Одеваюсь я просто, и макияж тоже делаю не вычурный. Марк следит за мной взглядом, но не трогает. Вечер проходит спокойно, но я хочу домой, как можно быстрее. Было бы здорово остаться одной, но Словецкий итак днём улетает, поэтому гнать его сейчас было бы некрасиво. Мы с Марком проводим ночь у него, а с утра я провожаю его.
— Пообещай, что будешь скучать, — улыбаюсь, стоя на цыпочках и целуя коротко в губы.
— Я уже, малышка. Раньше любил командировки — смена обстановки и окружения. Сейчас же терпеть их не могу.
— Время пролетит быстро, ты же знаешь.
— Знаю, — крепко целует, а потом я провожаю его взглядом.
9
Неделя летит с бешеной скоростью. Учёба сменяется работой, детским домом, а затем снова учёбой и тренировками. Домой заезжаю только поспать. На самом деле, я даже благодарна Марку, что он оставил водителя, потому что между пунктами я хотя бы отдыхаю, развалившись на заднем сидении.
— Чем занимаешься? — спрашивает Словецкий, когда мы созваниваемся.
— Марк, ты же знаешь.
— Нет, я же сказал, что не буду отчёт требовать.
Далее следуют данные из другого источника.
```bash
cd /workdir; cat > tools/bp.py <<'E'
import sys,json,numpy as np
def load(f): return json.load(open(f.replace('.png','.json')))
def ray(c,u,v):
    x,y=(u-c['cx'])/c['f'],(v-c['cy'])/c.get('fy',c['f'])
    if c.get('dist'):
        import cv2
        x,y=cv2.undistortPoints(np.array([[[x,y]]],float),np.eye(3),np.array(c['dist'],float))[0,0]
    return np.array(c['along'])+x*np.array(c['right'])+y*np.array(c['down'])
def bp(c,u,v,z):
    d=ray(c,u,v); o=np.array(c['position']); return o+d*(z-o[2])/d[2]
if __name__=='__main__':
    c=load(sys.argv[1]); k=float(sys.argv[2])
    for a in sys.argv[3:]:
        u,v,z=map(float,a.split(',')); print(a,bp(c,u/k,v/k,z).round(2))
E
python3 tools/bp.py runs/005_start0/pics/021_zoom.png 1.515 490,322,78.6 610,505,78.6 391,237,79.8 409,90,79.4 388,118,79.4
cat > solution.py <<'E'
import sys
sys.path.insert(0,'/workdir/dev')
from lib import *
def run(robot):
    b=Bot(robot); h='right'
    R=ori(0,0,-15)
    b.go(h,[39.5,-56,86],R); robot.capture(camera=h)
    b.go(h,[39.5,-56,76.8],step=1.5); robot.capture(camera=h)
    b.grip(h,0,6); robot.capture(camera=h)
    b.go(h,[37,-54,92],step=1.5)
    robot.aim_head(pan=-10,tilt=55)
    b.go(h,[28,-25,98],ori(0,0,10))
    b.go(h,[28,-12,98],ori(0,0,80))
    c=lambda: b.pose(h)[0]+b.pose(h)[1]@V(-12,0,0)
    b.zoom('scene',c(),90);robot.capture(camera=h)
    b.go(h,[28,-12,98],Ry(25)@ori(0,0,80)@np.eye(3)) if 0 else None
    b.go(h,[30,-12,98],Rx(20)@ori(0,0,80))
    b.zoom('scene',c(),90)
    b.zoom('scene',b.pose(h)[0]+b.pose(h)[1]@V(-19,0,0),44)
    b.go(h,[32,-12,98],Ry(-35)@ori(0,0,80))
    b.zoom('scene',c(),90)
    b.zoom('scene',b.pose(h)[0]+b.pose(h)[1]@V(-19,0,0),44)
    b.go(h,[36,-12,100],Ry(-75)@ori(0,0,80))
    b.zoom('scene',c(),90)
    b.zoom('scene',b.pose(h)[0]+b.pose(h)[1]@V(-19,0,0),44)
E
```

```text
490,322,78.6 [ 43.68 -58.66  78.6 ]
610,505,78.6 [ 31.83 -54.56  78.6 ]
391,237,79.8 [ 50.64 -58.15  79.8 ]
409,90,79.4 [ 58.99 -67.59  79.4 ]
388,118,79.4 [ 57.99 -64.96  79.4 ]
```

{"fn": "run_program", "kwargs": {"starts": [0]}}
— Вот появилось время свободное, еду к Людмиле Павловне, — не особо верю, что Марк не в курсе. — Чай попьем, посекретничаем. Посмотрю, вдруг ей помощь нужна.
— Ты моя добрая душа, всем бы помогла. Отдыхать не пробовала сама? Дан, я, правда, беспокоюсь.
— Родной, мне двадцать лет. Это нормальный ритм.
— Сейчас — да. Лишь бы со временем не выгорела.
— О нет, рядом со мной такой пожар, — отшучиваюсь. — Не даст потухнуть.
— Ладно, — смеётся Словецкий. — Не заводи. Мне ещё работать, а одного сладкого голоска уже достаточно.
— Обнимаю и целую.
— И я тебя.
Водитель останавливается у нужного дома, и я забираю пакет со всякими вкусностями и дорогим чаем, который, я знала, любила Людмила Павловна.